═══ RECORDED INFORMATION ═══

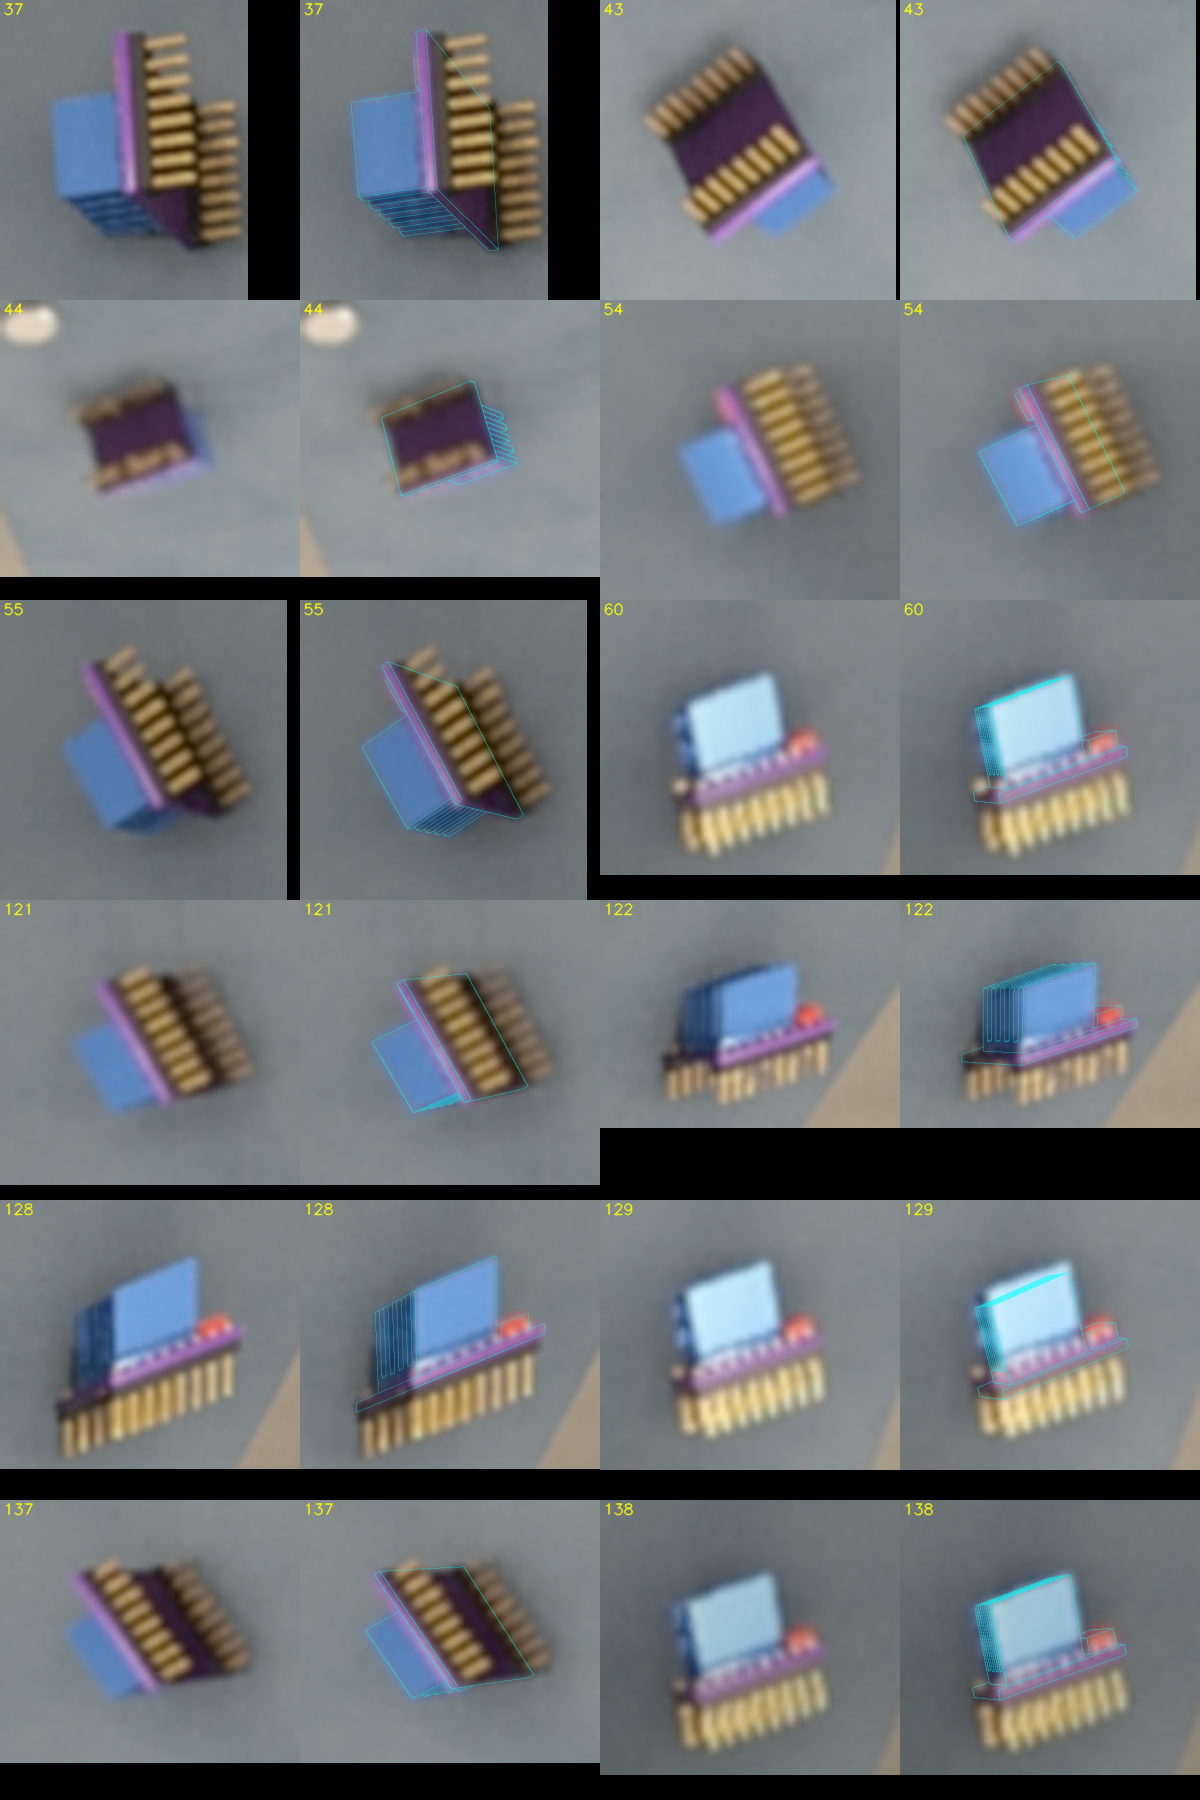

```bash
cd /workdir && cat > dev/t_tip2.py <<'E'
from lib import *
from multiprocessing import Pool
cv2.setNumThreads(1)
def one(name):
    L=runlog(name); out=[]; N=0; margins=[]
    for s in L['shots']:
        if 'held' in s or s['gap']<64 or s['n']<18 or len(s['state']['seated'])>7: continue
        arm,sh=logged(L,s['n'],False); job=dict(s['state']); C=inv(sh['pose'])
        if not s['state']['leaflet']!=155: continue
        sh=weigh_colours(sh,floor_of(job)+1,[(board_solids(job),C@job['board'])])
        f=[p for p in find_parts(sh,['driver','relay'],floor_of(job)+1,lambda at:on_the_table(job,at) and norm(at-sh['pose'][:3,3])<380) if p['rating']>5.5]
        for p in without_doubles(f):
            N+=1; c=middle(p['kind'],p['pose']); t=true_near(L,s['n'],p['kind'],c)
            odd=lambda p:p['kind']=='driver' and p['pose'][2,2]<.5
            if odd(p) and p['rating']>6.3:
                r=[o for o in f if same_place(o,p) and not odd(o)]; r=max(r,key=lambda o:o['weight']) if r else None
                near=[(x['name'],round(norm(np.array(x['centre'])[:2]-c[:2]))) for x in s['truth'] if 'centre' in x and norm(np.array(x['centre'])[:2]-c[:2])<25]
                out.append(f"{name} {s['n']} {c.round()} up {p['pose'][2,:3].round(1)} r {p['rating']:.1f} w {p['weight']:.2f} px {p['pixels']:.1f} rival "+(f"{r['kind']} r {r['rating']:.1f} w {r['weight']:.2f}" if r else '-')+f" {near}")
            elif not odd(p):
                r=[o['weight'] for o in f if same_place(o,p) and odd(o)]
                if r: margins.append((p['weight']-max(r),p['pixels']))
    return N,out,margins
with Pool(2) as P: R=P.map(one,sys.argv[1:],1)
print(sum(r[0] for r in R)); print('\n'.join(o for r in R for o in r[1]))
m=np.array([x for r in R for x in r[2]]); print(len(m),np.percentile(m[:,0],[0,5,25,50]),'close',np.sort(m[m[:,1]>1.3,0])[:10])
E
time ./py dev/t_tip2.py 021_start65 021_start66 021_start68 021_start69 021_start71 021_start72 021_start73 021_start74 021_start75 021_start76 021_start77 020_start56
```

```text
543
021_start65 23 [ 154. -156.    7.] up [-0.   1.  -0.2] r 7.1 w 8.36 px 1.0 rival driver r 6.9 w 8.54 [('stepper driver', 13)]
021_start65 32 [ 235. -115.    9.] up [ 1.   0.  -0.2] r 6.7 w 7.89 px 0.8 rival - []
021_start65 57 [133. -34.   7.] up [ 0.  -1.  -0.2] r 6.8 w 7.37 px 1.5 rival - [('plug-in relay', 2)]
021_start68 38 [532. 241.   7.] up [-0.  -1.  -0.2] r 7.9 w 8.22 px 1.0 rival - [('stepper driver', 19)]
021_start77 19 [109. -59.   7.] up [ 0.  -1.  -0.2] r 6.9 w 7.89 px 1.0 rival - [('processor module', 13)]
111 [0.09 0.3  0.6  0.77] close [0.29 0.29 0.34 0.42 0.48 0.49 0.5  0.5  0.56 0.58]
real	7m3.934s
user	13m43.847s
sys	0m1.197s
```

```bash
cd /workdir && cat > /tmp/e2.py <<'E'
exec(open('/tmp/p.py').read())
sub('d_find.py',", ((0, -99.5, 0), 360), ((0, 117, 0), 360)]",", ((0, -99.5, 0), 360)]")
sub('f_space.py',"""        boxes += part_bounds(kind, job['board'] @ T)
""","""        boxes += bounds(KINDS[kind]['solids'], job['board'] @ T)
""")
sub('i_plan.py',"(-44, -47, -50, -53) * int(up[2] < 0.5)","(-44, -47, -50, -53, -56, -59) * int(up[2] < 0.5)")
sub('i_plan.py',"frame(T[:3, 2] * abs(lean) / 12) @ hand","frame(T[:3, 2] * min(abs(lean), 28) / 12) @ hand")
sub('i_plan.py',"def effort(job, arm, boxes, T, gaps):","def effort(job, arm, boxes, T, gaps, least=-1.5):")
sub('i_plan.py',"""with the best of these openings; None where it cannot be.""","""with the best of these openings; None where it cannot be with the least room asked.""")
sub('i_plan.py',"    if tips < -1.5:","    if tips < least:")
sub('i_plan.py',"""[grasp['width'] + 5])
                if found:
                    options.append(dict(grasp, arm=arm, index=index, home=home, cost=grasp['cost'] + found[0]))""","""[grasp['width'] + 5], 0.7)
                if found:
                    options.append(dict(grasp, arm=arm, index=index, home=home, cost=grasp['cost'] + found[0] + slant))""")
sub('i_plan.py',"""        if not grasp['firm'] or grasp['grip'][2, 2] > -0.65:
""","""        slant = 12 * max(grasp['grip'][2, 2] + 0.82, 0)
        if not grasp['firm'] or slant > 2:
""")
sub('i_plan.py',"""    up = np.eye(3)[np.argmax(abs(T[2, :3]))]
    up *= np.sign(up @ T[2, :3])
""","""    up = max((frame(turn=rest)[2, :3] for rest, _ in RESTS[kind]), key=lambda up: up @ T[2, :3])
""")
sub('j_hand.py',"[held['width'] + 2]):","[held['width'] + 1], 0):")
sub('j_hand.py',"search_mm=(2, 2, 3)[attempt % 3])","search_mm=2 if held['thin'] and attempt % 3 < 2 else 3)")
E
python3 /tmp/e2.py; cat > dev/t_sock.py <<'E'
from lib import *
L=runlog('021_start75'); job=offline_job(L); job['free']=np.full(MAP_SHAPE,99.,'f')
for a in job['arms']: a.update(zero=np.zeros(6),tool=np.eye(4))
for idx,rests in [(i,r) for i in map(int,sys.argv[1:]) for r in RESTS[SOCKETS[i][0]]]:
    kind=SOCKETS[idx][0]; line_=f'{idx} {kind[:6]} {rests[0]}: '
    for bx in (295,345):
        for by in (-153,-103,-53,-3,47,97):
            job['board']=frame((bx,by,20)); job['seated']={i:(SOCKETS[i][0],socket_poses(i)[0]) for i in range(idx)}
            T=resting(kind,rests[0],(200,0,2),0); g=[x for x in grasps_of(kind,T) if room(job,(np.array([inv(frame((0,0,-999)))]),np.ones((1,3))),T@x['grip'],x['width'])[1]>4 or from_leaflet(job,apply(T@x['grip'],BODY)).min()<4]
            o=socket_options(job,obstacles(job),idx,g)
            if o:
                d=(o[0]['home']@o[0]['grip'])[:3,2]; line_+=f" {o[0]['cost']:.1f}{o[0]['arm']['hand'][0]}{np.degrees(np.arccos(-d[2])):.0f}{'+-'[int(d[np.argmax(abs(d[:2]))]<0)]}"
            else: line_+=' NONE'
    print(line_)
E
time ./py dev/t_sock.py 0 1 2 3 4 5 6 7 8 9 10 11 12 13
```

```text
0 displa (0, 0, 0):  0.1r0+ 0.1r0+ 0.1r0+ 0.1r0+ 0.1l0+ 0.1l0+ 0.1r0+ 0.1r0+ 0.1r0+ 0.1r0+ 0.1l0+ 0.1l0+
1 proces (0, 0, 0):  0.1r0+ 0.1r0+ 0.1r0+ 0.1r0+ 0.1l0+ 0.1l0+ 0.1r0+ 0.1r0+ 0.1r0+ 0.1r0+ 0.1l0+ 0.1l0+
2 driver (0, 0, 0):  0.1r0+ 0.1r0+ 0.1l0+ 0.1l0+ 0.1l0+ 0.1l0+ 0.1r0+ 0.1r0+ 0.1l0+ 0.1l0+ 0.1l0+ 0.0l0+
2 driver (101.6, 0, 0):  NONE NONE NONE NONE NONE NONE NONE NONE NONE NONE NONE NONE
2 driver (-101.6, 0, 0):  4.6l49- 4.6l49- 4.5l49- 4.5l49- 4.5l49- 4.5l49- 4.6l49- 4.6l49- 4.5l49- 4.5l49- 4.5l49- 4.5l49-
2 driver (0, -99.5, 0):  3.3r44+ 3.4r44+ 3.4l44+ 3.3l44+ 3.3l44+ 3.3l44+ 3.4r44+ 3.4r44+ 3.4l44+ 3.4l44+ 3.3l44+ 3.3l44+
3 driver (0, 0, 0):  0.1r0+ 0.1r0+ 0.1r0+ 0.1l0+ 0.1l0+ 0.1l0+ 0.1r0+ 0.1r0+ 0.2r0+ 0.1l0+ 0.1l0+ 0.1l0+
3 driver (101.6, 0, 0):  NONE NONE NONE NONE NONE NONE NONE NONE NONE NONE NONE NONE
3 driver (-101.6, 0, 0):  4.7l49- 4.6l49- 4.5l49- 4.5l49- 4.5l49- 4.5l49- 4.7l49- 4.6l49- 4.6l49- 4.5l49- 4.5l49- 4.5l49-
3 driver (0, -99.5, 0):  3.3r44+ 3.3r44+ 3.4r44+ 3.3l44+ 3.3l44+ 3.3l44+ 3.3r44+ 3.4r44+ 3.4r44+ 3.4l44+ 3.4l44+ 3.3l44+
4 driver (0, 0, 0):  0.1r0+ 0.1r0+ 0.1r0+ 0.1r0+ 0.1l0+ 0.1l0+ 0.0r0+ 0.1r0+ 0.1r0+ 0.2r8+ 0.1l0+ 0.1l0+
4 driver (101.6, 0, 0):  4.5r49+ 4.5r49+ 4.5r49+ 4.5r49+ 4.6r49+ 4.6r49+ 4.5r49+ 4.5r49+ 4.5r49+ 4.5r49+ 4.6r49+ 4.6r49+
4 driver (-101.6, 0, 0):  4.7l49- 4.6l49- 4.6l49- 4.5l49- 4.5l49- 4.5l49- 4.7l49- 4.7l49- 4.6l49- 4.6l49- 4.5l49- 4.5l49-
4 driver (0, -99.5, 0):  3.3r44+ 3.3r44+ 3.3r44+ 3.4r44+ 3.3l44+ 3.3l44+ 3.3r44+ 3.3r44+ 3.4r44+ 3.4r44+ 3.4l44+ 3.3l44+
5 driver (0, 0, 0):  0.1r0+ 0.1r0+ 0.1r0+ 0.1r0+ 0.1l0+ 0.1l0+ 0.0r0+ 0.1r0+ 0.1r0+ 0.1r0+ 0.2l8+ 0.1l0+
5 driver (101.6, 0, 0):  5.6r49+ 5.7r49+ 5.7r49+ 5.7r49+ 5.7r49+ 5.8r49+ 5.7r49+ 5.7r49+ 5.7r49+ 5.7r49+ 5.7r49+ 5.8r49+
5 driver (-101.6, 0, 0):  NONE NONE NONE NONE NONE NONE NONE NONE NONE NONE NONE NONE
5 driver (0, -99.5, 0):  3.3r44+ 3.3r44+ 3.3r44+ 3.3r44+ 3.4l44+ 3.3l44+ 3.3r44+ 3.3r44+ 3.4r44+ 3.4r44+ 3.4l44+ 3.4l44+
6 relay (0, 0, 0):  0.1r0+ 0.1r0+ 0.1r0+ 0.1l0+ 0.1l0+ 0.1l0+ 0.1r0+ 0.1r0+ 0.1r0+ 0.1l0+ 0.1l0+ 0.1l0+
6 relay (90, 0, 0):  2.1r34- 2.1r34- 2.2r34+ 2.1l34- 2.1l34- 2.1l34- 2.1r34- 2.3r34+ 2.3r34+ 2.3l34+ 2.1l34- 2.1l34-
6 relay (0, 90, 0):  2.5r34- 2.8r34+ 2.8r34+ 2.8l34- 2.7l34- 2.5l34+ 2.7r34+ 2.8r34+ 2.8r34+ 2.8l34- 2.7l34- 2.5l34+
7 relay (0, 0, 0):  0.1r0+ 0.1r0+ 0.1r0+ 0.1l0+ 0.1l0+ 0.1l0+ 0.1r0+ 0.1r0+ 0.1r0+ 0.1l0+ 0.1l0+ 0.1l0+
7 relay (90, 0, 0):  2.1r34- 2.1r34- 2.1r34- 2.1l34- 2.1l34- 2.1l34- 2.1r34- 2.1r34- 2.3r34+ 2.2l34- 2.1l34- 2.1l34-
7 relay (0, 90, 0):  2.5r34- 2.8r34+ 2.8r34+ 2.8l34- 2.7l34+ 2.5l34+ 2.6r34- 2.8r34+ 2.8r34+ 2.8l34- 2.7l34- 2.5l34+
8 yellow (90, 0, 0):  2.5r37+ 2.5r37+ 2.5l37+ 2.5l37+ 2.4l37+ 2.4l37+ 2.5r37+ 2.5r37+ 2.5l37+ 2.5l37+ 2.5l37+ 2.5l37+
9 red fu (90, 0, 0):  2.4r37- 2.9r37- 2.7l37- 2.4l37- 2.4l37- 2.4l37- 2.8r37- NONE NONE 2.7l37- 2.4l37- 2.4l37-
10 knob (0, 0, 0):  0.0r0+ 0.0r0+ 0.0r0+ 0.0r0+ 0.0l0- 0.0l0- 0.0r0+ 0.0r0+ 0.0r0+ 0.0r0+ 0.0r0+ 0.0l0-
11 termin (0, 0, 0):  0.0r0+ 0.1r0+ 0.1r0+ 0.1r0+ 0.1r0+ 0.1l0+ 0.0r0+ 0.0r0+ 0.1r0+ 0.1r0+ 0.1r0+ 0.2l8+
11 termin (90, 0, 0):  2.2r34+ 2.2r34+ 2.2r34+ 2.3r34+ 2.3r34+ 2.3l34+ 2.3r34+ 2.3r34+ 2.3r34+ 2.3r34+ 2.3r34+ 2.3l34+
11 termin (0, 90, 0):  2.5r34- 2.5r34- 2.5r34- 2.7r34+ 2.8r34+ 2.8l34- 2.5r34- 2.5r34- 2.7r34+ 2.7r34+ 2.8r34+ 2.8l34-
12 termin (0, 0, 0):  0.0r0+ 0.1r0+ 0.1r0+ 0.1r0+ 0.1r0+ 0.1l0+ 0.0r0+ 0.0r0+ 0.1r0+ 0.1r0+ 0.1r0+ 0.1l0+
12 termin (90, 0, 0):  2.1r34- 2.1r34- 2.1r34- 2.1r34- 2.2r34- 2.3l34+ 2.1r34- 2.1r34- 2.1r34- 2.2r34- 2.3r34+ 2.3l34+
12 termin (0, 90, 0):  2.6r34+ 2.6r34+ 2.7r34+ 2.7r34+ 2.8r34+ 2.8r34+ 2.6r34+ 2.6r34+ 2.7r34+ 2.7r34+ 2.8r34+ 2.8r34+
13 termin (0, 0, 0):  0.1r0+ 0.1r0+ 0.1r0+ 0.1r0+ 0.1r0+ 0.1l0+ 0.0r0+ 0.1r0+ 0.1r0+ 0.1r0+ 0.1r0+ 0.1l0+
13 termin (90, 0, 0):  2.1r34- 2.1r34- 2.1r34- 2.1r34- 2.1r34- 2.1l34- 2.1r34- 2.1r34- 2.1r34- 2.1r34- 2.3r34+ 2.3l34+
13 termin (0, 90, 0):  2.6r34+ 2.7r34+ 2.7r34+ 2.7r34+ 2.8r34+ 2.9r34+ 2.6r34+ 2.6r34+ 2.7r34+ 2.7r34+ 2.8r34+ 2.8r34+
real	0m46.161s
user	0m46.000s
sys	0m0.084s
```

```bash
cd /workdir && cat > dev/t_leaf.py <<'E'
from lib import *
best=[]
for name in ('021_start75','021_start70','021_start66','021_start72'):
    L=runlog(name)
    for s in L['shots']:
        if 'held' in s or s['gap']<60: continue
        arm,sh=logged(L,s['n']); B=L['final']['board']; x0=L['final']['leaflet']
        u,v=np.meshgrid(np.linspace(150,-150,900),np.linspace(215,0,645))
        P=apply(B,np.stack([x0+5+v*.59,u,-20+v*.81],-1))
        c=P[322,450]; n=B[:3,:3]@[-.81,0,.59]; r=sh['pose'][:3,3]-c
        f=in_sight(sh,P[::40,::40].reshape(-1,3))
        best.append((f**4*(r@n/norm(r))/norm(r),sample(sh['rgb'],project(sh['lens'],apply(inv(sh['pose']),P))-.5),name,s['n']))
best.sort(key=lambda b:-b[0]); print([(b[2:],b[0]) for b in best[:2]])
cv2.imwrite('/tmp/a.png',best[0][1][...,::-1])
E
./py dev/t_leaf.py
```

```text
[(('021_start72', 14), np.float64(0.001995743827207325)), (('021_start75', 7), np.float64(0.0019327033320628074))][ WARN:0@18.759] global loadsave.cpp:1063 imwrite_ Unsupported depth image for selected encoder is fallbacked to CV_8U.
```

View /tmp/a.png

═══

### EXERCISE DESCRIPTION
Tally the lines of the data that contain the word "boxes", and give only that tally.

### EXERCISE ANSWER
3